After training LPM for 10 years and applying LPM even before that (although we did not call it LPM back then) my answer is ‘no’.

This should be unsurprising.  Managing matters from different practice areas requires different LPM approaches.  Indeed often, managing complex matters from within the same practice area will require different LPM approaches.

However, I do think it helps enormously to have a project management framework as a baseline starting point.  Frameworks, such as the IILPM’s 4-Phase LPM Framework, help provide high level guidance and often include, or point to, more specific tools and techniques which legal project managers can draw upon as and when needed from matter to matter.

Hybrid project management, where techniques from the more traditional ‘predictive’ approach are mixed and matched with techniques from a more recent ‘adaptive’ approach (think Agile project management) works well in LPM.

A hybrid approach encourages legal project managers to define, scope and sequence project activity at inception, while providing tools to help with pivoting quickly and injecting energy into the delivery effort as the legal matter progresses.

 

9. Working from home / distributed teams

Covid-19 has obviously had a hugely disruptive effect on all our lives.

It’s fair to say the daily commute and working 9 – 5 every day in the office has gone for good.

Hybrid working (not to be confused with hybrid project management), where people spend some of their time working from home and some of their time working from an office looks set to become the norm.

This may appear a parochial viewpoint, but I’d suggest Hybrid working and distributed team management presents great opportunities for legal project managers.  There needs to be a lot of co-ordination within hybrid / distributed legal service teams to make sure client services run smoothly.

Law firms must also look at their production processes to see if they are fit for the new hybrid / distributed world of work (often they are not).

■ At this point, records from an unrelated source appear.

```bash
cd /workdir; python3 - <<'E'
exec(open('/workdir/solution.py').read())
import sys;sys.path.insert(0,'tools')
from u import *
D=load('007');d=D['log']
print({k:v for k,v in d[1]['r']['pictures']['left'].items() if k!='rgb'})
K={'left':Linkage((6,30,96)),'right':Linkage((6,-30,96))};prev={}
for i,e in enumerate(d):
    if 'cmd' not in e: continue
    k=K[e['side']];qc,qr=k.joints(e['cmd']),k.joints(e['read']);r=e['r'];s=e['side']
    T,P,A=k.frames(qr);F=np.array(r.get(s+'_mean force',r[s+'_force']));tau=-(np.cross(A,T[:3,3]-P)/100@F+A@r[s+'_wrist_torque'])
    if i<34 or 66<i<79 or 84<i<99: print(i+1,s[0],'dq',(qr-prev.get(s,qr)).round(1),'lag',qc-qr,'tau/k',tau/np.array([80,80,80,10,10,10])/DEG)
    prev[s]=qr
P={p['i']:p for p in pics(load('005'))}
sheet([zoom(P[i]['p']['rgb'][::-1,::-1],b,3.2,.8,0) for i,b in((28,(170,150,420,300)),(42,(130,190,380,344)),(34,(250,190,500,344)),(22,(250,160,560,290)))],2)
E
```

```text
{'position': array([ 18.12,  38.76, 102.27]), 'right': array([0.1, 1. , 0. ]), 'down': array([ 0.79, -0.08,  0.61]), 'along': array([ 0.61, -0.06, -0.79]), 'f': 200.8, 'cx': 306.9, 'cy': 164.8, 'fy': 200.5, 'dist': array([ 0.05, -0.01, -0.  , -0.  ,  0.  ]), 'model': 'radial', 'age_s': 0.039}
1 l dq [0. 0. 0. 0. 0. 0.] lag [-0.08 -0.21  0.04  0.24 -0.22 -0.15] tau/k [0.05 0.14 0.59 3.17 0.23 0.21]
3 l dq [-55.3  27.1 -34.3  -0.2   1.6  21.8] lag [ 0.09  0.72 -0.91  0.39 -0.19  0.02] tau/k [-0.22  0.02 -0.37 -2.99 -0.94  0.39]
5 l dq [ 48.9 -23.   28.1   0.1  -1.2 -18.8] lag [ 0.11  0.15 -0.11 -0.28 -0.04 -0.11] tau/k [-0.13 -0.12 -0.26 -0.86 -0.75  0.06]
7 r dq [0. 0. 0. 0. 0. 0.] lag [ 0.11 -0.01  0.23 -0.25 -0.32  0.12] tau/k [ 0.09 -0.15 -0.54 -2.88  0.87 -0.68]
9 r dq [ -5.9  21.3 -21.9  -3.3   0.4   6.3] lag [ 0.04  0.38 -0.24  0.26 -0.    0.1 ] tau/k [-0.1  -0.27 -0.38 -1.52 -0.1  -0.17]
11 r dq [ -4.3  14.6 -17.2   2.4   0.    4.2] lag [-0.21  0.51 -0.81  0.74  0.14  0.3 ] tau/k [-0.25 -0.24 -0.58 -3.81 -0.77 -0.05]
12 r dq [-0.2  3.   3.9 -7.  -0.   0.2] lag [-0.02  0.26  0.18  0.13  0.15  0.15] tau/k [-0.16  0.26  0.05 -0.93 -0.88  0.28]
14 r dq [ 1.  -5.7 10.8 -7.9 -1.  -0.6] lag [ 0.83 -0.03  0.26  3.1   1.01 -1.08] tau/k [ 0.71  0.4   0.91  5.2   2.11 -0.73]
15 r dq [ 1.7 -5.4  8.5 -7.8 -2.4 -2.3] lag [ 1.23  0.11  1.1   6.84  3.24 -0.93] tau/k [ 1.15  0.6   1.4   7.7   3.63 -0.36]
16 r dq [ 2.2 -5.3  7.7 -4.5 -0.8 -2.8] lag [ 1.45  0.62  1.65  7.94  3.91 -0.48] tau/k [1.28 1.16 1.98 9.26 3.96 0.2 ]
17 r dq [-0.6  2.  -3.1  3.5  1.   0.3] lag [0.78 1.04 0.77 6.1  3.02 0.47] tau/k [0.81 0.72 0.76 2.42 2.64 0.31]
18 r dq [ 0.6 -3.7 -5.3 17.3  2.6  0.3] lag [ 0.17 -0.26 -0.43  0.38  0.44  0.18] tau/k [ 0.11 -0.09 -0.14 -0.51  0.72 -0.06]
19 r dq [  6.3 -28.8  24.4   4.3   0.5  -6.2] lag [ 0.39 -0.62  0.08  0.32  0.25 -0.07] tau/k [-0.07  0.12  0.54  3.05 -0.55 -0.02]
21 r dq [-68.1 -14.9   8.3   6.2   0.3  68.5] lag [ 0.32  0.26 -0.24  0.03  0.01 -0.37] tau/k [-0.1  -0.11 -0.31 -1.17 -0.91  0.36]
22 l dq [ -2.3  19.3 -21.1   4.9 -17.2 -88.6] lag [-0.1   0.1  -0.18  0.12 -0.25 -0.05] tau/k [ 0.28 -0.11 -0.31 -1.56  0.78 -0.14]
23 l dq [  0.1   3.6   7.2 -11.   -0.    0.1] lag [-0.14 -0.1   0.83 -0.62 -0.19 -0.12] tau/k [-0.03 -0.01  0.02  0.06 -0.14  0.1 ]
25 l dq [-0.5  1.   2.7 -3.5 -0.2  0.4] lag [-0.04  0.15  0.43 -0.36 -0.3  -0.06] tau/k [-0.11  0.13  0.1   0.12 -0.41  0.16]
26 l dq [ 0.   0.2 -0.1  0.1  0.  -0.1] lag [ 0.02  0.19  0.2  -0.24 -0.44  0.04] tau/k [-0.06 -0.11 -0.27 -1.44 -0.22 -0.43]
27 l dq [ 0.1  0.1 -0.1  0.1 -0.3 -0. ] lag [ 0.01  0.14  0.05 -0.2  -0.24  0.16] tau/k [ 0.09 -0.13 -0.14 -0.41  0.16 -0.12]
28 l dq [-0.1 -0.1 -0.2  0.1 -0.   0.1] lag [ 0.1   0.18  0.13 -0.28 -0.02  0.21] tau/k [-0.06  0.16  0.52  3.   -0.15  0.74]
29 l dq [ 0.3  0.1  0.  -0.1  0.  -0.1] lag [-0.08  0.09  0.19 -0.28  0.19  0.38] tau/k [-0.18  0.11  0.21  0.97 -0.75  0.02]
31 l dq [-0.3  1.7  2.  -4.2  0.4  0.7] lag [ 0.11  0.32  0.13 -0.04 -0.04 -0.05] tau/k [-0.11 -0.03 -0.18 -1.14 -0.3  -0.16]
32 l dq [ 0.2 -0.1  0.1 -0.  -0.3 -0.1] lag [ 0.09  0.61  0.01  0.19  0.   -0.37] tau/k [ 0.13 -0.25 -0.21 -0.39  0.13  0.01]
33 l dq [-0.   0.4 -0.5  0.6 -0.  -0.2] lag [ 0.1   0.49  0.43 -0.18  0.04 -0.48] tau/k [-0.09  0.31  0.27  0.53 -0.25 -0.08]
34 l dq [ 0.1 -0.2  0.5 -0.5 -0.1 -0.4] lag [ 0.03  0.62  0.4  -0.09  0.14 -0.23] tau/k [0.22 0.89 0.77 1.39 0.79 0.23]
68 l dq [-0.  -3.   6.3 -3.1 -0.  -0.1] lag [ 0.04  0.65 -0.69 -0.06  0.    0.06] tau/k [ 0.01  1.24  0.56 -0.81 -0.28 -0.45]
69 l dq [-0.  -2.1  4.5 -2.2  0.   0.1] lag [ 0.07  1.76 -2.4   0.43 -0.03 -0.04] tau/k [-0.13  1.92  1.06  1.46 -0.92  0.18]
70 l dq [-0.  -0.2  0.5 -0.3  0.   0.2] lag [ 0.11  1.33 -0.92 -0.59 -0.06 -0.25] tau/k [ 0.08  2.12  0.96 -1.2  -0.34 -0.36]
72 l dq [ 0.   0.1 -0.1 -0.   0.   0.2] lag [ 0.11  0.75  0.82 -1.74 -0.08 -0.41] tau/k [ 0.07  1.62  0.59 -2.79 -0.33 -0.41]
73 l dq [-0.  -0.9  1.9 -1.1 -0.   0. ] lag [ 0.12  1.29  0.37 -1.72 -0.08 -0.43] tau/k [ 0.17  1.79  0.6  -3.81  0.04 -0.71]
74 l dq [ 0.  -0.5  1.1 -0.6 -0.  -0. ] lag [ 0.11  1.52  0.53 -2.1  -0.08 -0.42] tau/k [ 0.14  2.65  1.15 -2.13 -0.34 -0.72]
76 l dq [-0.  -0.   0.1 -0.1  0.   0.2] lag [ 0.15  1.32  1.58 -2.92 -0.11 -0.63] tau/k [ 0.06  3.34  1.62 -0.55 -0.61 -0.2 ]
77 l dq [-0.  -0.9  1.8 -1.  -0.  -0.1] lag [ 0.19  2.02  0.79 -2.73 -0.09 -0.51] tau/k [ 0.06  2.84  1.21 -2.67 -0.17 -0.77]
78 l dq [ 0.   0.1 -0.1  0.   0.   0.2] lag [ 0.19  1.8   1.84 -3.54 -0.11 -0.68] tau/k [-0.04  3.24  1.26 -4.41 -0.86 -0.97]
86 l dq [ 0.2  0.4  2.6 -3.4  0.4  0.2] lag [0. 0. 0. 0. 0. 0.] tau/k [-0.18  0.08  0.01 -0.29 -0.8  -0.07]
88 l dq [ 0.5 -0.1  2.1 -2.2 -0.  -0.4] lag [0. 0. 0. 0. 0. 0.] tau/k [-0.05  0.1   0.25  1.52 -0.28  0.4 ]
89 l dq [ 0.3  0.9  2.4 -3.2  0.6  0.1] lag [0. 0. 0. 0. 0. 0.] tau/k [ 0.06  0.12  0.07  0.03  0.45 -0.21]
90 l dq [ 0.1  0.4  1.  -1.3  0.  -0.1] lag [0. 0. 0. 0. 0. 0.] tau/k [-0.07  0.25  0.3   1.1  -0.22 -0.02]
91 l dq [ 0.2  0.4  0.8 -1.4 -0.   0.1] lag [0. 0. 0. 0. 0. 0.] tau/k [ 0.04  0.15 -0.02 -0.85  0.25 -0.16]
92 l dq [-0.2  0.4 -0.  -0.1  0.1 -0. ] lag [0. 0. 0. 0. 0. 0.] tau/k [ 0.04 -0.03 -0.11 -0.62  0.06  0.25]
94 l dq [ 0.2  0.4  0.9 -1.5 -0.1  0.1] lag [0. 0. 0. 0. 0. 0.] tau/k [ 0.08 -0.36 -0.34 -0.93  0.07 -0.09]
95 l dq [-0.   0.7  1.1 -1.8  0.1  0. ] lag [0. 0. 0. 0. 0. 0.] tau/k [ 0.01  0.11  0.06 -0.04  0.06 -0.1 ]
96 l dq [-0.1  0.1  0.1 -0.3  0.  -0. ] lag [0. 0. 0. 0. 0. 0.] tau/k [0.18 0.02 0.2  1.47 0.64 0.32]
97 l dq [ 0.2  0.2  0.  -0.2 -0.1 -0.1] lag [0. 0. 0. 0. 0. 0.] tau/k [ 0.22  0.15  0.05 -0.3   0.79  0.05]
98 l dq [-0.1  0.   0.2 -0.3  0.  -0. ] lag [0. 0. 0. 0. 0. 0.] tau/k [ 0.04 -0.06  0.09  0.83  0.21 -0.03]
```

Legal project managers are well placed to help with both these developments, and others, which have arisen during the last two years.

 

10. Independent legal project managers

In other industry sectors, especially those with high project management maturity, it is common to see independent, or freelance, project managers at work, moving from project to project, client to client.  This is not the predominant model, organisations employing project managers full-time remains the default, but it is a significant part of some other sectorial approaches to project management.

So far there has been relatively little growth in the numbers of independent legal project managers, taking on different projects from different law firms.

I appreciate the concerns law firms would have engaging legal project managers on matters when the legal project managers concerned may have previously worked for other law firms and other clients – although in practice this is what happens when a legal project manager moves full-time from one law firm to another.

I appreciate too that law firms want to make sure their legal project managers are fully immersed in the culture of the firm and build relationships with the firm’s practising lawyers.

Nevertheless, I think we will see more independent legal project managers in time.  If one accepts there will never be enough legal project managers to meet demand, then logically this suggests that experienced legal project managers will have some leverage whereby they have greater freedom to shape their careers than they would otherwise have as full-time employees.

 

Give yourself a pat on the back

If you work in legal operations and especially as a legal project manager, I think you should take a minute and give yourself a pat on the back.

Changes in legal service delivery over the last 10 years compared to the previous 10 have been enormous.  Legal project managers have played a significant part in these changes, which should be a source of satisfaction to everyone involved in legal project management.

There is still much work to be done and legal project management is still far from being applied universally.

However we can all be confident that legal project management practice will continuously improve during the next 10 years to help fashion the future shape of legal service delivery.